Was viele PRMs noch gar nicht implementiert haben, aber bei den channelXperts zum Standard gehört, ist der Community-Part: Hier haben Hersteller und Partner die Möglichkeit, sich in offenen oder geschlossenen Arbeitsräumen regelmäßig online auszutauschen und zusammenzuarbeiten. Das kann beispielsweise ein Advisory Board, eine Usergruppe oder ein Team zur Zusammenarbeit an einem Projekt in der pre- oder postsales Phase sein.

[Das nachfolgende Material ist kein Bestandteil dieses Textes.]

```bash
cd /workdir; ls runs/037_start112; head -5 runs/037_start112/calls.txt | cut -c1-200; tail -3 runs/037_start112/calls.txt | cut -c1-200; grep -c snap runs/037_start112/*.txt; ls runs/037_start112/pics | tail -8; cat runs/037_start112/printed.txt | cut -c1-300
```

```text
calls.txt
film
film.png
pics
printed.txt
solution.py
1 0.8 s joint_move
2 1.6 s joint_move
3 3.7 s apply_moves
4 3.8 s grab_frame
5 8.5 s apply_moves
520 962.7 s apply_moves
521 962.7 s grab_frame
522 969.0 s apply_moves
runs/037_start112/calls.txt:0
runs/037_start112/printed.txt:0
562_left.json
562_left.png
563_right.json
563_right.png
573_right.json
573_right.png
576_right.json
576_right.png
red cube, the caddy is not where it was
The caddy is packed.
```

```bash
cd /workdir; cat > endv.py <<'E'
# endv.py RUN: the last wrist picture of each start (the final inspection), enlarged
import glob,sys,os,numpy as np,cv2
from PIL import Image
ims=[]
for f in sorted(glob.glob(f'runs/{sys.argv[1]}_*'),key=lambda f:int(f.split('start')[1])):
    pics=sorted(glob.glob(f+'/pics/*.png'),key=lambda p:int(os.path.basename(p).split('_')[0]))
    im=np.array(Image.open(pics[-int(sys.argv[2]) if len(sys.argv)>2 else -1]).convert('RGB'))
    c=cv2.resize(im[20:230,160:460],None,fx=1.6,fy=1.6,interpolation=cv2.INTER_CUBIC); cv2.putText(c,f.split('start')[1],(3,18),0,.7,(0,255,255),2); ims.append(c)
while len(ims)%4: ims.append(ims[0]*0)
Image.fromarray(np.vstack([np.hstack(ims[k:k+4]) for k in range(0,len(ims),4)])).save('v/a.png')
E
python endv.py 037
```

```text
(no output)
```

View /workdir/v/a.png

„Während für viele Unternehmen die Zusammenarbeit mit Partnern selbstverständlich ist, scheuen sie dennoch gerade zu Beginn die Investition in eine umfassende PRM-Lösung. Mit unserem kostenlosen ChannelPRM ermöglichen wir den Einstieg in eine professionelle Zusammenarbeit der Hersteller mit ihren Channel Partnern. Denn nur wenn beide Parteien Transparenz über die gemeinsame Arbeit haben, kann eine vertrauensvolle Partnerschaft aufgebaut und gelebt werden,“ erklärt Karl-Martin Haaf, Geschäftsführer bei channelXperts.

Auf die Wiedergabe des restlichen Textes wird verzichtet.